Thirdly, said Bohoslavsky, in order to effectively implement reforms towards enhanced financial and fiscal transparency in the country, governance must be strengthened. Clear and robust conflict-of-interest legislation must be put in place so that the autonomy and independence of sectorial supervisors and decision-makers are ensured. It is also crucial to guarantee the independence of the judicial branch, including a more participatory and transparent system of appointing judges on the basis of merit and more stability in appointments and staffing to enhance professionali-zation.
Beyond all the issues already outlined, this means that all states of origin ought to apply clear regulations that make it illegal to intentionally, incorrectly or inaccurately state the price, quantity, quality or other aspect of trade in goods and services in order to move capital or profits to another jurisdiction or to manipulate, evade or avoid any form of taxation.
The “four Panamas”
Bohoslavsky also pointed out that economic growth in a country with a world-class financial sector should bring substantial reductions in economic, social and political inequalities of its population and massive improvements in the enjoyment of economic, social and cultural rights for the poor and marginalized.
Panama takes pride in the strength of its economic model geared towards services and in the impressive 7.2% average annual growth it has achieved during the last decade – more than double the regional average and among the world’s highest.

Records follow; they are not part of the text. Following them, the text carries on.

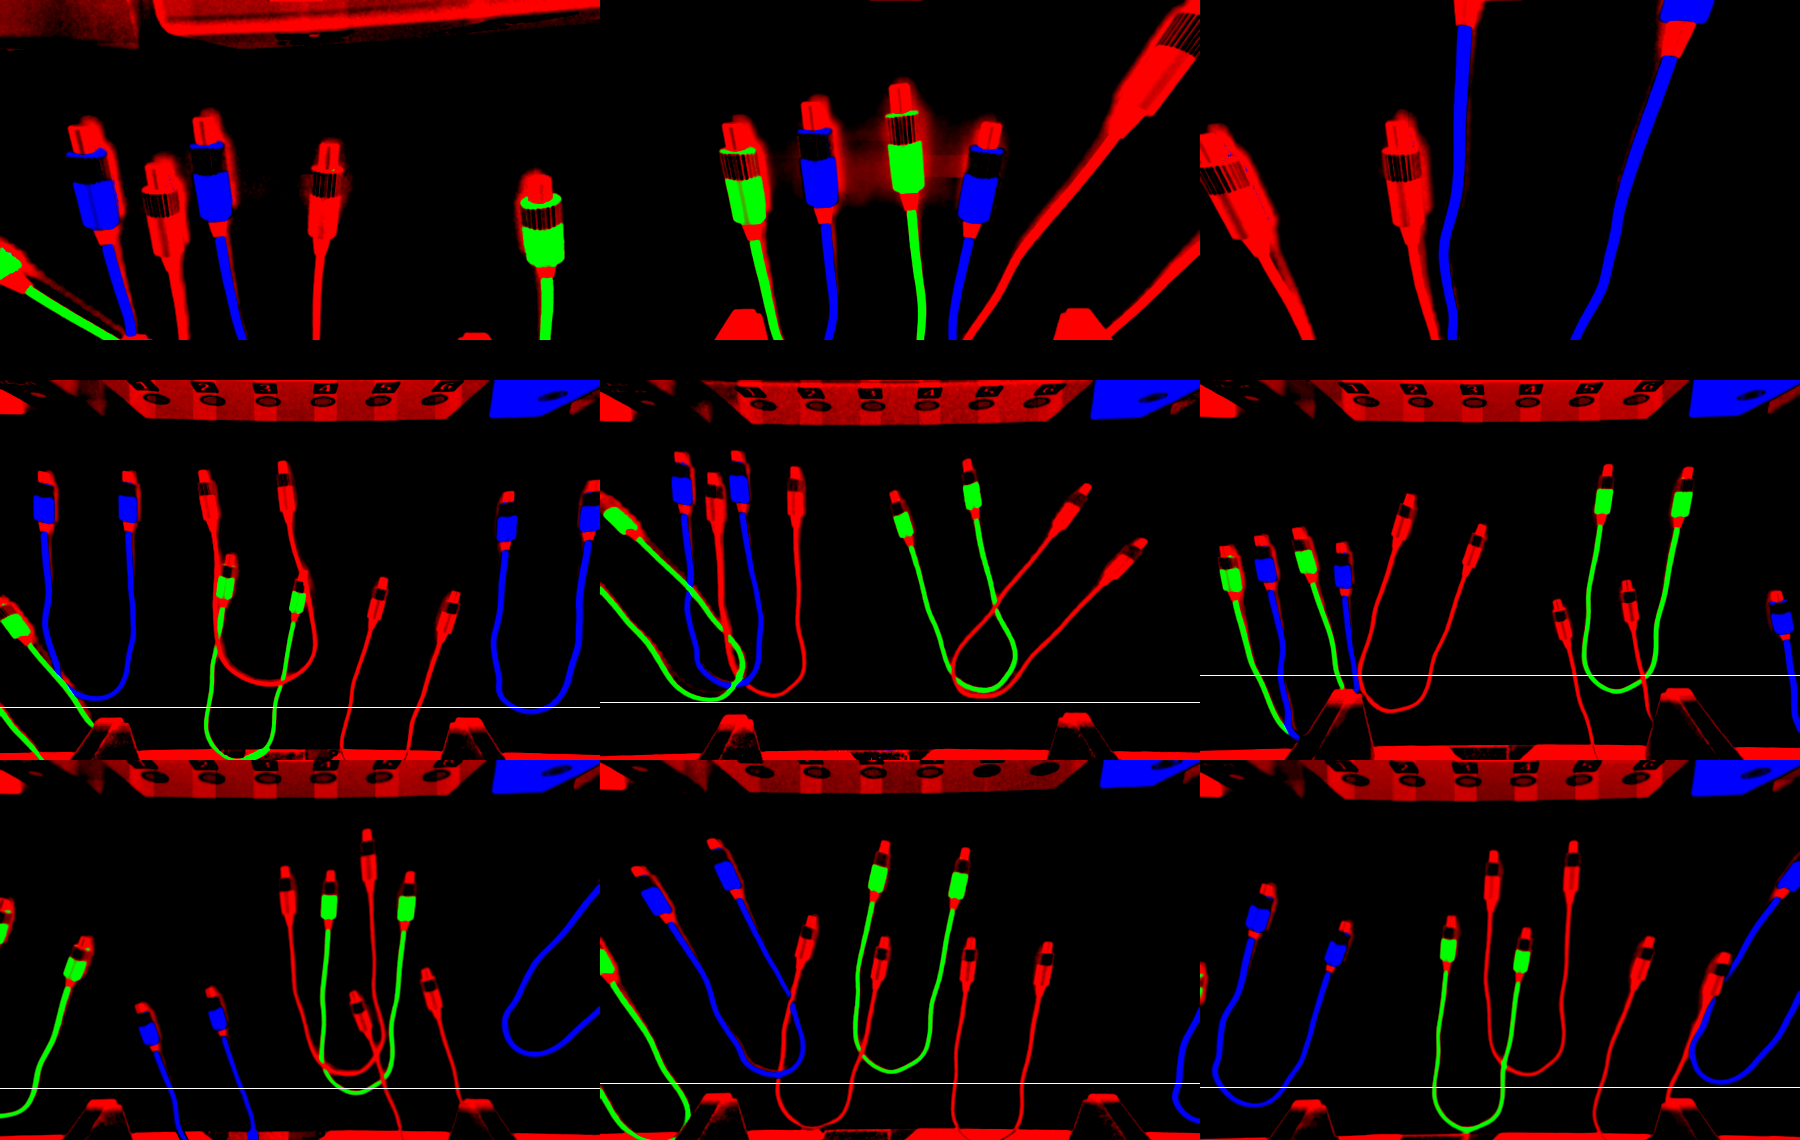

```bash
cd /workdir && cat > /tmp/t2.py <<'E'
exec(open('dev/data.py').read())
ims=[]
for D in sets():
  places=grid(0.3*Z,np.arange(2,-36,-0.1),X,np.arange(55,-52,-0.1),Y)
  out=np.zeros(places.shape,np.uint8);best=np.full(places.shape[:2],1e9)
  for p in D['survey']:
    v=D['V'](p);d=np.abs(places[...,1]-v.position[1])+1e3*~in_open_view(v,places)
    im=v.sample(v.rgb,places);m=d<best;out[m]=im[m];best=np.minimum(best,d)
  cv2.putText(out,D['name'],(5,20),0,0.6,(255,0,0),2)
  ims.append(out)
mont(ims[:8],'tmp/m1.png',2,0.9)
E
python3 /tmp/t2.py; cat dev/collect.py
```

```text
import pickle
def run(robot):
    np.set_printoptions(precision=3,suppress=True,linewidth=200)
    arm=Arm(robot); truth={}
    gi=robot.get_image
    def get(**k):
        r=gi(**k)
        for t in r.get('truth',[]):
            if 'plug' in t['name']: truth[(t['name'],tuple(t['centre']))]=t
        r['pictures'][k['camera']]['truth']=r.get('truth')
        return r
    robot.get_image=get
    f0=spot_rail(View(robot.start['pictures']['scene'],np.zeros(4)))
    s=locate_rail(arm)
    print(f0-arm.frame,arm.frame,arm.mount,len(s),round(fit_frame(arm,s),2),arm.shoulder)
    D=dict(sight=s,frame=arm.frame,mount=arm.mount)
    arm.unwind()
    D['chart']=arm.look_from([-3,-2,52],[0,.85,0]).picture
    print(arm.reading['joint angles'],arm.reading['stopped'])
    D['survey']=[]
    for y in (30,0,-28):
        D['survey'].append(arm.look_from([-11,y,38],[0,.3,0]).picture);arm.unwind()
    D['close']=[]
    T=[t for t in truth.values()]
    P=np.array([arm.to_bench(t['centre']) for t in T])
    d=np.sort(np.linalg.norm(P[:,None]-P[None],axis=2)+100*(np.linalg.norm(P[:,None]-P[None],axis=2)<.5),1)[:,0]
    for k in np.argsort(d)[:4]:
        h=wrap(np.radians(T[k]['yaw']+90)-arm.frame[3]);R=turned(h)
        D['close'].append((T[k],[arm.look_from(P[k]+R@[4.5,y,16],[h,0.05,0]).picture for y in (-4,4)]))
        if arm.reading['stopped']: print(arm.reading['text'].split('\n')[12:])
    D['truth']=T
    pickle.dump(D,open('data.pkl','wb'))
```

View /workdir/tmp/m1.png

Around 5.5% growth per year is estimated for the years to come.
In absolute terms, growth has led to a clear reduction of poverty, especially since 2004. Between 2008 and 2014 figures indicate a reduction from 26.2% to 18.7% of poverty, and from 14.5% to 10.2% of extreme poverty.
“While this has meant that more people are now considered ‘middle-income’ in the country, I have repeatedly heard of the ‘four Panamas’: wealth and income continue to be sharply stratified and indicate pervasive inequality and exclusion.”
There is a small wealthy urban group, an urban-poor group, a poorer rural Panama, and the worst-off indigenous peoples in the comarcas, indigenous territories where the eight indigenous peoples live. Urban extreme poverty represents about 4%, while rural extreme poverty represents 27%, six times higher. In the comarcas, poverty is above 70% and extreme poverty as high as 40%, four times the national average.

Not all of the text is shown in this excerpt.